When you hear the words “voice therapy”, you may imagine this primarily targets professional voice users (e.g., people who rely on their voice for their jobs) or individuals with extensive medical diagnoses. However, voice therapy can spread far beyond these demographics and can possibly help your child! Pediatric voice therapy is not often discussed as its area of impact is not as pervasive as articulation or language disorders. Follow along here to learn more about what pediatric voice therapy is and how it can help your child.
What is pediatric voice therapy? Why should I consider this for my child?
Voice therapy supports using one’s voice at its optimum function. This means that all the muscles involved with making the voice work are trained to coordinate with one another to allow for the appropriate amount of tension and movement function. Additionally, voice therapy targets respiratory support in order to give the voice the appropriate amount of “fuel” to sound healthy and clear.
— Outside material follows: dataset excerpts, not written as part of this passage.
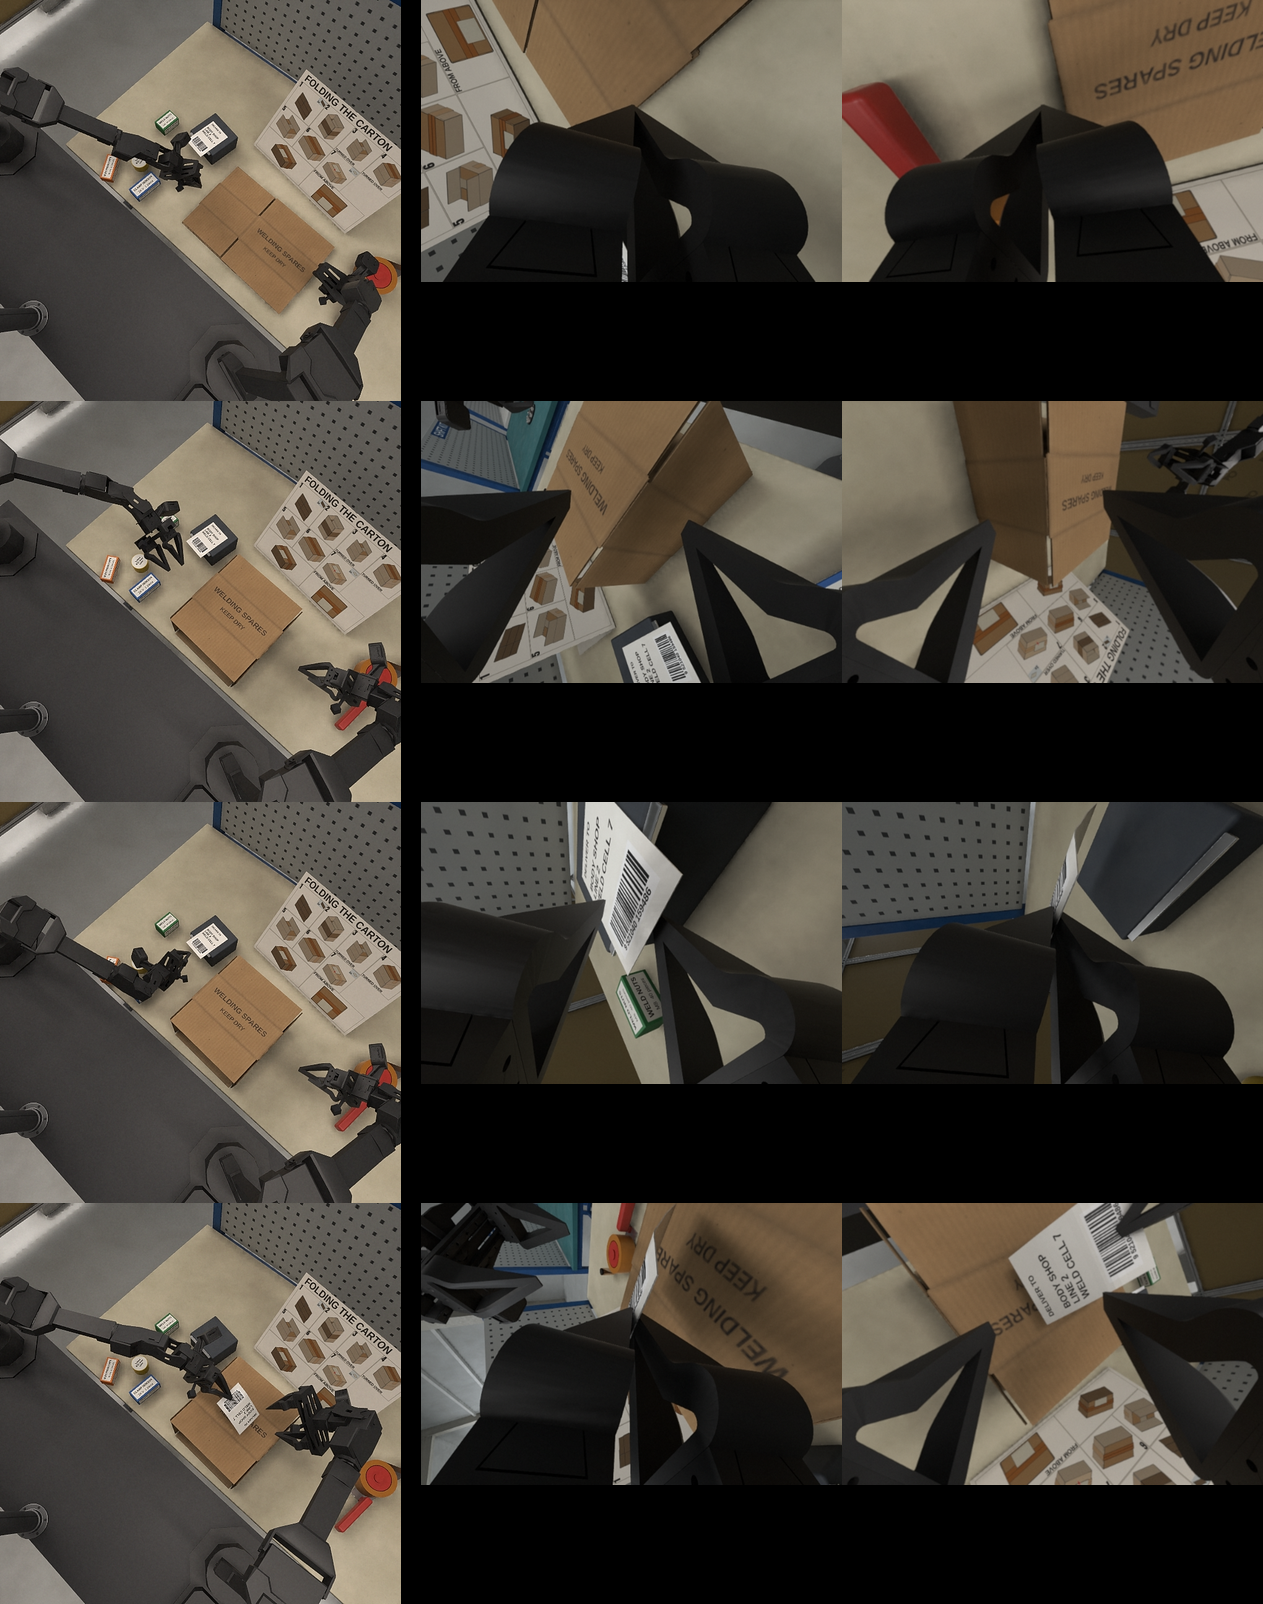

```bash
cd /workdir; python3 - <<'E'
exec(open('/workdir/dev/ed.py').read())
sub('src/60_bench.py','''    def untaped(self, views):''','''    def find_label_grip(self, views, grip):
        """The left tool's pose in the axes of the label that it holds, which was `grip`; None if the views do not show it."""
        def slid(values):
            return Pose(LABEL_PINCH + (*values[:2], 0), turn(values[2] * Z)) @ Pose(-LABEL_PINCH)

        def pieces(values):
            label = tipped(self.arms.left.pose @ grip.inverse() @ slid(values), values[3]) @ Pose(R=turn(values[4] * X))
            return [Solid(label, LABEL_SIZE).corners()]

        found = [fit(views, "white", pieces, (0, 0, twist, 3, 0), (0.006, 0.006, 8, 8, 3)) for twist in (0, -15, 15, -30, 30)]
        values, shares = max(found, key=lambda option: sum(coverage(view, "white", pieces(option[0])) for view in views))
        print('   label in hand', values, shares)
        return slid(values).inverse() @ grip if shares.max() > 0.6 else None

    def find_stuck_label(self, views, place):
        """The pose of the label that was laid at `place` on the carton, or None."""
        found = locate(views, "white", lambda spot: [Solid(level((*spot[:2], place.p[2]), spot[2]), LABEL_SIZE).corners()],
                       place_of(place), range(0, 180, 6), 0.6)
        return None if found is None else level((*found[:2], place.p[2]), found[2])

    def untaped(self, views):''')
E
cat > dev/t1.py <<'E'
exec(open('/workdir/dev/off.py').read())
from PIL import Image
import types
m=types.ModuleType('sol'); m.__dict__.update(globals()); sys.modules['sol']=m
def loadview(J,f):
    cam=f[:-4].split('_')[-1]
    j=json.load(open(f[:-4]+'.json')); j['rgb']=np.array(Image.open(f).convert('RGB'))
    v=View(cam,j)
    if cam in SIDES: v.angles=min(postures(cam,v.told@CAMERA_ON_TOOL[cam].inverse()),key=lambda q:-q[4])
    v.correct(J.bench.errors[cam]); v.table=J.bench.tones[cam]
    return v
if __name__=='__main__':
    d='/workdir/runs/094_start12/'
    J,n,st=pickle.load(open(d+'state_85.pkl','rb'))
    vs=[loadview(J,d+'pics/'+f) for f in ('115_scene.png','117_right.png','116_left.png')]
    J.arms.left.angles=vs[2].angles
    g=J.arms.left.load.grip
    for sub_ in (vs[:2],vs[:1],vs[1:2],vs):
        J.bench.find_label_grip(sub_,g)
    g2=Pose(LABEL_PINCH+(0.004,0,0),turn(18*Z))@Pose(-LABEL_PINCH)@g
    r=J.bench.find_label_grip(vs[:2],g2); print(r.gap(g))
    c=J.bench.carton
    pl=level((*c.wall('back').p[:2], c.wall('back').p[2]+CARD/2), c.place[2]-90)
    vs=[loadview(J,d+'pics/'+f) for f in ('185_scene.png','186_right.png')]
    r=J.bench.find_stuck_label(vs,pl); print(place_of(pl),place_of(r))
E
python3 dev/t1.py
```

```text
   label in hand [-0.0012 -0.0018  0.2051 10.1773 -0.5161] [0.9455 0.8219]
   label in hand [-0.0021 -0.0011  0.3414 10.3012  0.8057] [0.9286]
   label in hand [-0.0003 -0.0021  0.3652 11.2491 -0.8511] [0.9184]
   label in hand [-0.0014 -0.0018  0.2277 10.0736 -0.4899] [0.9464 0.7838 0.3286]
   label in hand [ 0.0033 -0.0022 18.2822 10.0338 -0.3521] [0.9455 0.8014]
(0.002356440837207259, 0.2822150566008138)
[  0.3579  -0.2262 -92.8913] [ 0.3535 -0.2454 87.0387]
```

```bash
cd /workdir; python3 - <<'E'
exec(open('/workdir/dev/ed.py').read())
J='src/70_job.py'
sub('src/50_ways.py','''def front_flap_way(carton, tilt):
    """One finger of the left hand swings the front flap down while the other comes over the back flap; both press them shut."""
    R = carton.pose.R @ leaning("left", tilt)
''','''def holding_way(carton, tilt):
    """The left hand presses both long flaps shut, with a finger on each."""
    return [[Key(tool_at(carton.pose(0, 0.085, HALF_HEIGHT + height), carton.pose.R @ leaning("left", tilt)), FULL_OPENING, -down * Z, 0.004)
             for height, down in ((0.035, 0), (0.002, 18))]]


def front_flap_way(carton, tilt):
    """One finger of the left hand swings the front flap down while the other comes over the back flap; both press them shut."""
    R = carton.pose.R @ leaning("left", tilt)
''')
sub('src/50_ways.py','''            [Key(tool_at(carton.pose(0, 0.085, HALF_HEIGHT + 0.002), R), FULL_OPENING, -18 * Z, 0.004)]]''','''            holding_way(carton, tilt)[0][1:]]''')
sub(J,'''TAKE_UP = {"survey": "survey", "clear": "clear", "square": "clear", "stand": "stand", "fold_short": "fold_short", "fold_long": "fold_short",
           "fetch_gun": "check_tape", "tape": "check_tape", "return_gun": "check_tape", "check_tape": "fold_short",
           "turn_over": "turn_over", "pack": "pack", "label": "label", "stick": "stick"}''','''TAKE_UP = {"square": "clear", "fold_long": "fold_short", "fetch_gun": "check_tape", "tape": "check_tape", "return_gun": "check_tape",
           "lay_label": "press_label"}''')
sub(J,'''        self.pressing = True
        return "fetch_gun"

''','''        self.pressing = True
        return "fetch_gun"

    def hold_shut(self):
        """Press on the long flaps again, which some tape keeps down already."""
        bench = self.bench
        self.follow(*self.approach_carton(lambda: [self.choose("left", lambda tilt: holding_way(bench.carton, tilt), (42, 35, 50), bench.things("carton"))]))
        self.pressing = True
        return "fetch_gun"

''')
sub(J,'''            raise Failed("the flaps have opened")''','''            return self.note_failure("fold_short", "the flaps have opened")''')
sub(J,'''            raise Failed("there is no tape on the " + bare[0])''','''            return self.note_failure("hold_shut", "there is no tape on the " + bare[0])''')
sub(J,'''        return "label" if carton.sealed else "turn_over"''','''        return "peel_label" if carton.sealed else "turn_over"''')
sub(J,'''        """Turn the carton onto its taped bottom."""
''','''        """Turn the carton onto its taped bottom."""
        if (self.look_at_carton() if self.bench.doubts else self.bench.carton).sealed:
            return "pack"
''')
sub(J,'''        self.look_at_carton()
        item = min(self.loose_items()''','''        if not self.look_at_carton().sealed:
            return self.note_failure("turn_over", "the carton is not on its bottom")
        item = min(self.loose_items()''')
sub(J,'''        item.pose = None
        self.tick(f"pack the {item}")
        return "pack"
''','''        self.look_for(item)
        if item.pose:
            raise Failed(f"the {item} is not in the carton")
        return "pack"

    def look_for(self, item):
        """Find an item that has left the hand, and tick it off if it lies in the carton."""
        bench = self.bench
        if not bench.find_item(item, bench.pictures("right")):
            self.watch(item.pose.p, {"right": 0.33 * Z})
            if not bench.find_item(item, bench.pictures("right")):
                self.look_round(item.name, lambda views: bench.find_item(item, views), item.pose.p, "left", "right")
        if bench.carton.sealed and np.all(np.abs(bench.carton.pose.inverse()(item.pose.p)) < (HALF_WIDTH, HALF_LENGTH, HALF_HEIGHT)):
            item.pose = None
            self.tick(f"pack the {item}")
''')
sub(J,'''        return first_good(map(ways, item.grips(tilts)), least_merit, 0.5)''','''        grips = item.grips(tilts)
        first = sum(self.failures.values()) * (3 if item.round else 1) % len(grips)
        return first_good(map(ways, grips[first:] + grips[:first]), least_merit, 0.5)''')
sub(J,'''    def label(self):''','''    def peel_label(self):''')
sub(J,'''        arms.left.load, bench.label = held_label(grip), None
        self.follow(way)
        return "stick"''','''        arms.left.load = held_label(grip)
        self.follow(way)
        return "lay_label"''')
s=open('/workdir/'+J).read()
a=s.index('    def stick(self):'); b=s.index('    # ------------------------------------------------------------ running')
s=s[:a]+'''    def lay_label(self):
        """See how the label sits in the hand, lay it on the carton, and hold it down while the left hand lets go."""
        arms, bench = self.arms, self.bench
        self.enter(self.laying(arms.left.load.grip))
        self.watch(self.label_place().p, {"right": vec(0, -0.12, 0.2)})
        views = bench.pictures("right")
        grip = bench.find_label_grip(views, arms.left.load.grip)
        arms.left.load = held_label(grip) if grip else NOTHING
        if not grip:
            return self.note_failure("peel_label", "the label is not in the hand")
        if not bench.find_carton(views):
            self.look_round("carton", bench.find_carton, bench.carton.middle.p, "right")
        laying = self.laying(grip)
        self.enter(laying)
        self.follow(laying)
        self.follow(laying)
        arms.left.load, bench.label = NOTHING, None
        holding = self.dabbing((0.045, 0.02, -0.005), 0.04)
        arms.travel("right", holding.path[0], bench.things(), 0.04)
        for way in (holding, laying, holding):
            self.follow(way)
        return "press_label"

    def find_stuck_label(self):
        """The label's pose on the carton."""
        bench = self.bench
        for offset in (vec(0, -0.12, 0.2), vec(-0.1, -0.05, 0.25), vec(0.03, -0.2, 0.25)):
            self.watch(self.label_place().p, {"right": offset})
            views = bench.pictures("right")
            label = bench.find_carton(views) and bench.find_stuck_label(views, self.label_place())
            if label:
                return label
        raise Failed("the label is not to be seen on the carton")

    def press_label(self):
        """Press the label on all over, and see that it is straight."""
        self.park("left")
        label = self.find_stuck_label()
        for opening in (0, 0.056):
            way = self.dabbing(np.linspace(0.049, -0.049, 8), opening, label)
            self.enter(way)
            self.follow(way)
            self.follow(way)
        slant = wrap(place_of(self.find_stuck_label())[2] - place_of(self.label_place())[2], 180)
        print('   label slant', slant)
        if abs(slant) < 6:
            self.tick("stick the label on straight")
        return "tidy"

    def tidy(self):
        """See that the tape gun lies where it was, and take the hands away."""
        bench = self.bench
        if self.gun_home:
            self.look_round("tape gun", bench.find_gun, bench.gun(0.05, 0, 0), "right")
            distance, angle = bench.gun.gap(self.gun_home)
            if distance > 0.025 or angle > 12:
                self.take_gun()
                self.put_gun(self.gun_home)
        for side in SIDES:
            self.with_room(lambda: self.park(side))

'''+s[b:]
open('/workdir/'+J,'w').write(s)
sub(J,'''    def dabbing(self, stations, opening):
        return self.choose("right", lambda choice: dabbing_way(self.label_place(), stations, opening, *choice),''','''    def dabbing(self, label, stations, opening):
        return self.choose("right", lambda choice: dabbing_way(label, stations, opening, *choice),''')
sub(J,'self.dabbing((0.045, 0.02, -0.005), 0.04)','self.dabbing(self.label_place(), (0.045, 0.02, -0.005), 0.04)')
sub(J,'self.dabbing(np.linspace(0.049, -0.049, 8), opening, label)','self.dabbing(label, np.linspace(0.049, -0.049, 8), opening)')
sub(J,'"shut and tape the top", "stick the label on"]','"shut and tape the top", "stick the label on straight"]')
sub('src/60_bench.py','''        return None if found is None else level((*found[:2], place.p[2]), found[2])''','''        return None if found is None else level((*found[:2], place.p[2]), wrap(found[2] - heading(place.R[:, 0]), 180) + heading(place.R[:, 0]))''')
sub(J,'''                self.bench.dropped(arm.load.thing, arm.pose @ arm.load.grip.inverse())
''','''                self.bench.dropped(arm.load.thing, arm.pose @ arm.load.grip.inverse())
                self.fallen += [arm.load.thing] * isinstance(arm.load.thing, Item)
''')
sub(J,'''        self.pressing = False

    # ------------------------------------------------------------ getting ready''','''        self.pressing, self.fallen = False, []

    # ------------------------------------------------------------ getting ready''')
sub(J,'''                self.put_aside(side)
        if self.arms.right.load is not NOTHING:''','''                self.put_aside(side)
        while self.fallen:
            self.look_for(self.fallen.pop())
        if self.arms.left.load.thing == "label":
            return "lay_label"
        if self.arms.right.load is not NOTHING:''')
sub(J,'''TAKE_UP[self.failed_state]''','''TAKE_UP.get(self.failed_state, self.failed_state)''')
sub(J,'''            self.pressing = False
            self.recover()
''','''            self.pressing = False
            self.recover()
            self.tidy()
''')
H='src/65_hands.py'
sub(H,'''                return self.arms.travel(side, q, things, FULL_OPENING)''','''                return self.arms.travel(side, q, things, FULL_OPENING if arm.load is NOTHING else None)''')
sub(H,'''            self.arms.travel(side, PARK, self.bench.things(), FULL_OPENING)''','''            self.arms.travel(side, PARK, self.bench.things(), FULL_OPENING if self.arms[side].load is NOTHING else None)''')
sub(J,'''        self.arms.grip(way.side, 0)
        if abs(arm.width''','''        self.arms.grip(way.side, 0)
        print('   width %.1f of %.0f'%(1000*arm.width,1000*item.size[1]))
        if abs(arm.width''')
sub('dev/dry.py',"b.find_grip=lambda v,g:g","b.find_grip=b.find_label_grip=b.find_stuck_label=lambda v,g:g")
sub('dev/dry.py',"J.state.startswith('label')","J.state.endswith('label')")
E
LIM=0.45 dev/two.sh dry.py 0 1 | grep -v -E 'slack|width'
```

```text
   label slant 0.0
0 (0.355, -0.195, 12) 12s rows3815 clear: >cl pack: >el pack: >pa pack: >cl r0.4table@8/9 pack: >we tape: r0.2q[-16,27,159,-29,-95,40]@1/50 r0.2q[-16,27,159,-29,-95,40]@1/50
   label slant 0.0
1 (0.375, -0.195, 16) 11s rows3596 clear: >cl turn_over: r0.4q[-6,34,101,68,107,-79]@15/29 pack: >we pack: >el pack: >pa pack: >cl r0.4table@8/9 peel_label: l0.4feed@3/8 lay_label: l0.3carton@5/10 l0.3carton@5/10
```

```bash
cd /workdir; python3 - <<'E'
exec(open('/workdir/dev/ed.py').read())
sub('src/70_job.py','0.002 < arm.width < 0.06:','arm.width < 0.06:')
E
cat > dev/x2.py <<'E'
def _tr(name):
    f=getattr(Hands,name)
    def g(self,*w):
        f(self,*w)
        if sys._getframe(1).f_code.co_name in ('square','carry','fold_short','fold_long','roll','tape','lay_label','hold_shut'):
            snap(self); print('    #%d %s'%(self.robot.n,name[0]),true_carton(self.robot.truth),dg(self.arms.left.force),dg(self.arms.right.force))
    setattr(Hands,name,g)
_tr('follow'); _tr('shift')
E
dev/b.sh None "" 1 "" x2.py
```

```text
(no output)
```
If your child is struggling with their voice production, it is likely they are already aware of it. Children as young as 6 are aware of differences in their voice, which may make them hesitant to participate in vocal activities. These activities can include singing, acting, yelling in sports, participating in class, or talking with peers. Studies show that persistent voice disorders impact children’s participation in hobbies as well as overall quality of life. It is true that in many cases, children eventually grow out of their voice disorder. However, its impact may outlast the disorder itself.
Signs that your child may benefit from voice therapy:
Voice therapy targets muscle coordination and respiratory support to allow for optimal voice production while reducing vocal behaviors that may cause damage to the vocal folds. Considering this, here are some signs that your child may benefit from voice therapy:
- Hoarseness or roughness
- Breathiness or weakness
- Report of feeling fatigued after talking
- Sensation of a lump in the throat
- Inappropriate pitch range for age level
- Delayed voice initiation (e.g., breathiness or silence at the start of trying to talk, followed by a hard onset)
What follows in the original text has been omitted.